Ambas especies de cóndor son aves de enorme tamaño, habitantes de zonas montañosas y escarpadas desde las que despegan y aprovechan las corrientes ascendentes de aire para volar y planear. Los cóndores son los primeros en alimentarse de animales muertos debido a su fuerza para romper la piel y la carne. Posteriormente, los zopilotes se alimentan de las vísceras.

El buen olfato de los zopilotes

En México, como en otros países de América, existen zopilotes con cabeza color negro o pardo muy oscuro, siendo el más común el del género Coragyps, así como zopilotes con cabeza roja y amarilla, ambos pertenecientes al género Cathartes. Sin embargo, la especie más espectacular habita en las selvas y se conoce como Zopilote Rey. A diferencia de las otras especies, su plumaje es blanco y su cabeza desnuda es muy colorida.

Una peculiaridad de los zopilotes de cabeza roja y amarilla es su buen olfato. Al volar cerca de los árboles, pueden captar los olores de cadáveres de animales en descomposición gracias a su sentido del olfato muy desarrollado.

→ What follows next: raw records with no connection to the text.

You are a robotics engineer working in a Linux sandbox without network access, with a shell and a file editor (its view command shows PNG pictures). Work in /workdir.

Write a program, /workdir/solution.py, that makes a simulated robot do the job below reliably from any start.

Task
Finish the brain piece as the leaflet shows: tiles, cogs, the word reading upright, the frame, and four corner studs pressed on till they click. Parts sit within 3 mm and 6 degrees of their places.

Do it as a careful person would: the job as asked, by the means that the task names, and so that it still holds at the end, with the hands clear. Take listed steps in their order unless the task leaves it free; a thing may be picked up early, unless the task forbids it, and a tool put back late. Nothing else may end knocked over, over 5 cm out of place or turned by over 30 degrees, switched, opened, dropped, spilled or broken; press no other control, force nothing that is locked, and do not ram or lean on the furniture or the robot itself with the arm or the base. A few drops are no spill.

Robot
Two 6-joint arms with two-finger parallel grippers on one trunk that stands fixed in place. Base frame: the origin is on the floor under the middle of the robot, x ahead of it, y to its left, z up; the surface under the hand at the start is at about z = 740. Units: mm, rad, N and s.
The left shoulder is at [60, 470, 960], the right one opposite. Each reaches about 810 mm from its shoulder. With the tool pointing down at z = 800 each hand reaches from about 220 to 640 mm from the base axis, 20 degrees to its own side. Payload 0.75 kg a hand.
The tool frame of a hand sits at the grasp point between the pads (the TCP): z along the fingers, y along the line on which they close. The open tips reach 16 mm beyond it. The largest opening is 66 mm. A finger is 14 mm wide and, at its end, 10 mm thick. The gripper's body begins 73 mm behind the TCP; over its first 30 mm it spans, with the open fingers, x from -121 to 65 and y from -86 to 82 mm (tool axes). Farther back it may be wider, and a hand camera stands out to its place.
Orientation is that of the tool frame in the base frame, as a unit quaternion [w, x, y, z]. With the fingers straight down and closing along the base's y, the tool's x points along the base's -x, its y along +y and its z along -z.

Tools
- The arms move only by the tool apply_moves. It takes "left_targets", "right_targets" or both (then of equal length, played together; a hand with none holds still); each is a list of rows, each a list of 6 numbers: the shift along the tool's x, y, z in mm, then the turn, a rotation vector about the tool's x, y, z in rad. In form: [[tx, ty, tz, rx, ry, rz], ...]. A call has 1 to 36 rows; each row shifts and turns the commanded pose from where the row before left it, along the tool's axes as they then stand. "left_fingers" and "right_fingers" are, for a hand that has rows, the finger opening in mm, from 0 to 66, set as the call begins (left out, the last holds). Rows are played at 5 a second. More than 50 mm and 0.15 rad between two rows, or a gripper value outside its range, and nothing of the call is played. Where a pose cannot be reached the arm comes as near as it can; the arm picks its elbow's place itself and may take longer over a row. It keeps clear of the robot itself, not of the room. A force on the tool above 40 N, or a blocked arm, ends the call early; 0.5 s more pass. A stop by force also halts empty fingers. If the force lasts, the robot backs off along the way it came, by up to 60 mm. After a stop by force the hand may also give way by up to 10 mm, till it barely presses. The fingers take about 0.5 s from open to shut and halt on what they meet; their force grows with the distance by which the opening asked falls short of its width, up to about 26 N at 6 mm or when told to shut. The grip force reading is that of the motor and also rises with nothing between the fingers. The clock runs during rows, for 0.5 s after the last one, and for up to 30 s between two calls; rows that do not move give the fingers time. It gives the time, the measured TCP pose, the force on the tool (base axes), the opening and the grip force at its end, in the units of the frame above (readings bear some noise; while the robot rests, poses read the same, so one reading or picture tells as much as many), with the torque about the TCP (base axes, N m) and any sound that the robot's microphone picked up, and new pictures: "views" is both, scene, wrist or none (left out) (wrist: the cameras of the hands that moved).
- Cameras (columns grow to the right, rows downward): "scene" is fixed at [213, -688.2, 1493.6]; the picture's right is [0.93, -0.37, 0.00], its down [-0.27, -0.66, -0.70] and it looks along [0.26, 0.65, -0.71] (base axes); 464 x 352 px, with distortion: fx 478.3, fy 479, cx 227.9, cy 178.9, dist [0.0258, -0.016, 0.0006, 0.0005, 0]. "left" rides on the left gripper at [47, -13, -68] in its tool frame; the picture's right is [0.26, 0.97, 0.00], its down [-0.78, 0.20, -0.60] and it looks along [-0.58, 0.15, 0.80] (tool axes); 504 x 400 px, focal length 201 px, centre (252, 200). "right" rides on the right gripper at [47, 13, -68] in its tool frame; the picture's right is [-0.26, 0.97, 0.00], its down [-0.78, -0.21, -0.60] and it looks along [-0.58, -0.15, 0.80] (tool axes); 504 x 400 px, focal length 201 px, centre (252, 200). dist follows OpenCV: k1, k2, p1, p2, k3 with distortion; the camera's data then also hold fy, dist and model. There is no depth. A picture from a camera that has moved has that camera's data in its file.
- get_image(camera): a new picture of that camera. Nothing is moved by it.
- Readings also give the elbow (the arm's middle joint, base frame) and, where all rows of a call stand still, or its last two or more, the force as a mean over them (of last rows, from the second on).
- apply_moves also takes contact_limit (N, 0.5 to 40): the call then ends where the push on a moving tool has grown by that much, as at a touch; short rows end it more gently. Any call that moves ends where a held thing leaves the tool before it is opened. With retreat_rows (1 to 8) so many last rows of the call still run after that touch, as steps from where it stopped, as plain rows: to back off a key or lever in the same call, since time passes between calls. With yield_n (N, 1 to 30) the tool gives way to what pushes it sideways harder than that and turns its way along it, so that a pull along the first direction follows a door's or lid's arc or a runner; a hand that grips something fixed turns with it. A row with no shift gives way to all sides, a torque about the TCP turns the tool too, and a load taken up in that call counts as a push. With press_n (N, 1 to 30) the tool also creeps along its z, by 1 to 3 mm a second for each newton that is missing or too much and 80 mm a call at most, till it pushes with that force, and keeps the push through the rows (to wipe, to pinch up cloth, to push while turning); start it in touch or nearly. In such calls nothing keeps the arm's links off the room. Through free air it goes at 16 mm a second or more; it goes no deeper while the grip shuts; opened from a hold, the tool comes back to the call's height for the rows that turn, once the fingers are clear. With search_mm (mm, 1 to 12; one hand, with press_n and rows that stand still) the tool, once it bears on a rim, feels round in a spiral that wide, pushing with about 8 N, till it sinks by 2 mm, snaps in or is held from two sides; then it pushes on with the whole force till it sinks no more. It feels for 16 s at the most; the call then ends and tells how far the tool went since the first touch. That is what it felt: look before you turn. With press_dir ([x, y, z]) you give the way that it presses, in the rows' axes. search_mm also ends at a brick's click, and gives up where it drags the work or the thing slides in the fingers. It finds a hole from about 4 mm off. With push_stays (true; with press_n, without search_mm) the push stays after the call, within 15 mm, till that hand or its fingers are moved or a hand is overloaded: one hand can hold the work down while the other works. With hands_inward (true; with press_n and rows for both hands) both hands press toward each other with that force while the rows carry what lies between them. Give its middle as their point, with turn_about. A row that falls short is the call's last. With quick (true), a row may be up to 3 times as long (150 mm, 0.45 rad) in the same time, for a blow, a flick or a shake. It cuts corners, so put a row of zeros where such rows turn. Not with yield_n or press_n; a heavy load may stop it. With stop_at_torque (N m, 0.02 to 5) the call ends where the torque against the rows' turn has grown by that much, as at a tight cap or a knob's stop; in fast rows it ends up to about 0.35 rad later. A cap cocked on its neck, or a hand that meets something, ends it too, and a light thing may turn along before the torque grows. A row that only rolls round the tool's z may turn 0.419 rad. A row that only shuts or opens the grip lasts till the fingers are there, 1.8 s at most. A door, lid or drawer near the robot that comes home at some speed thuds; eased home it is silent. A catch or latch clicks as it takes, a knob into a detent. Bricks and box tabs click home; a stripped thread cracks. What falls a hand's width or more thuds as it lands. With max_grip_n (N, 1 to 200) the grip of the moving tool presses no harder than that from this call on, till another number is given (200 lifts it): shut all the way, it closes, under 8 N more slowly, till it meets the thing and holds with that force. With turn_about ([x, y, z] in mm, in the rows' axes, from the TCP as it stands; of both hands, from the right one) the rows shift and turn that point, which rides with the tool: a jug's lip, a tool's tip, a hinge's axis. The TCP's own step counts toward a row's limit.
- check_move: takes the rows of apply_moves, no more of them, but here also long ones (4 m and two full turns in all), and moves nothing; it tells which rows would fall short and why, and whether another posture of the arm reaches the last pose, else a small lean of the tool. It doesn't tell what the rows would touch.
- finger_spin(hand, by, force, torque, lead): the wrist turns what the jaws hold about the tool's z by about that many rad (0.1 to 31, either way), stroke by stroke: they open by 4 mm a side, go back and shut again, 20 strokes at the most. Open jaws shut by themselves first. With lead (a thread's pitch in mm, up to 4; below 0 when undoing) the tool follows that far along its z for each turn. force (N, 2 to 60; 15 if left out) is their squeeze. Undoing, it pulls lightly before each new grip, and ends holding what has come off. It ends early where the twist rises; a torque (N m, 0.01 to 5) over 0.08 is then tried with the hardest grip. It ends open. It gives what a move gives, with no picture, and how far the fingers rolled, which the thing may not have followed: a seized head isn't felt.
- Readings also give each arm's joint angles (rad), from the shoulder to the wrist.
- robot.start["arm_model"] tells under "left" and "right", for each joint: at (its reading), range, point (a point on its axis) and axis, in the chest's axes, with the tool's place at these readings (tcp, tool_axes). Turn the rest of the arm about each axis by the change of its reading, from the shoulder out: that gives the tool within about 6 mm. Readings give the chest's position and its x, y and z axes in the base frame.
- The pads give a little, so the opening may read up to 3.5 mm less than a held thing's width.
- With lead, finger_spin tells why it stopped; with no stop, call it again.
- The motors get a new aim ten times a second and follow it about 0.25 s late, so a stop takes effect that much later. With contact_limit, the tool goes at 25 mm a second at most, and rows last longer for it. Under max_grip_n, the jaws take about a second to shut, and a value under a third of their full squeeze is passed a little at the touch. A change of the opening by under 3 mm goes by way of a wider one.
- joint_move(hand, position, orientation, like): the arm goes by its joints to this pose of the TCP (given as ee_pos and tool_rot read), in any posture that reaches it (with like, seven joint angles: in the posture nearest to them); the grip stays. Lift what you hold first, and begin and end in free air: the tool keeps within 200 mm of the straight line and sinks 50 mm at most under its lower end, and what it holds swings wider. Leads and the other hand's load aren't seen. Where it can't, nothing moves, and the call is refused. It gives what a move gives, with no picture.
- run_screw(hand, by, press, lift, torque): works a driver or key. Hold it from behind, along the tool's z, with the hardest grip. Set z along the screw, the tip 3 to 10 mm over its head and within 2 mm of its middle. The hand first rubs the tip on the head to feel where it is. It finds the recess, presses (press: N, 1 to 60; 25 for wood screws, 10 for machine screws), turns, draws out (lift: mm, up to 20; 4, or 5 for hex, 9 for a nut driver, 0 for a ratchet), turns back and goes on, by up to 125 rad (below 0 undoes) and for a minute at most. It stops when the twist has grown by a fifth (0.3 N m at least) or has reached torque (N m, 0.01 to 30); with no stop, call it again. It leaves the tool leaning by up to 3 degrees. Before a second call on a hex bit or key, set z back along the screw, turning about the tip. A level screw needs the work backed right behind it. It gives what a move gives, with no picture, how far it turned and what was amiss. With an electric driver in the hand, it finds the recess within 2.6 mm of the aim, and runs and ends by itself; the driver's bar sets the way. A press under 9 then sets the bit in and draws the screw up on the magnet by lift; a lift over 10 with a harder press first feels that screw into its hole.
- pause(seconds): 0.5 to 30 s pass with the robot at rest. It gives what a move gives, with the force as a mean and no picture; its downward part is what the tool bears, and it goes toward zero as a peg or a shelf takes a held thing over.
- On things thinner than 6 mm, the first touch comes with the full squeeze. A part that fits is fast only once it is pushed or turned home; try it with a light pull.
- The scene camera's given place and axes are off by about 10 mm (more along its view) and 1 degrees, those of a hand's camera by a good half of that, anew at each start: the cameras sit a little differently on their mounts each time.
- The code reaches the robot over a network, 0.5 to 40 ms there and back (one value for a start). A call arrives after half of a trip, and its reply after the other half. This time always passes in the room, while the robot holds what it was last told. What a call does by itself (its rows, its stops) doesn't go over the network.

Reciclado global de nutrientes

Los buitres, tanto los de América como los de Europa, desempeñan una función ecológica fundamental al “ocupar el nivel más alto de las cadenas tróficas”. Entre las funciones destacan:

  1. Realizan un reciclado global de cadáveres en todos los ecosistemas del mundo.
  2. Mantienen el flujo de nutrientes y los reintroducen al ciclo ecológico.
  3. Previenen la creación de focos de contaminación e infección en ambientes naturales y basureros.

Plomo a zopilotes

Los zopilotes son muy susceptibles a la contaminación. Al comer presas muertas con disparos de escopeta, ingieren plomo. También se intoxicán cuando se alimentan de cadáveres de ganado que han sido administrados con ciertos medicamentos o de animales envenenados con pesticidas.

Además, la contaminación, el atropellamiento al comer animales muertos en las carreteras y la cacería también representan un peligro para sus poblaciones. Ocasionalmente son cazados por temor a que ataquen al ganado o a animales pequeños, aunque en algunas ocasiones sí atacan a las gallinas.

El ave bicéfala

Aunque no tengan la misma importancia que el águila, el jaguar y el quetzal en las cosmovisiones mesoamericanas, el zopilote y el cóndor también forman parte de creencias y ritos prehispánicos. Estos animales están asociados a ideas sobre la enfermedad y la muerte debido a su hábito de alimentarse de cadáveres. Sin embargo, también se asocian con la limpieza y purificación por su capacidad de eliminar la podredumbre, y con el poder gracias a su tamaño y majestuoso vuelo que les permite abarcar vastos territorios.

En el escudo de la UNAM, el águila mexicana y el cóndor andino se fusionan en un ave bicéfala que simboliza la unión y la identidad de los pueblos de América Latina.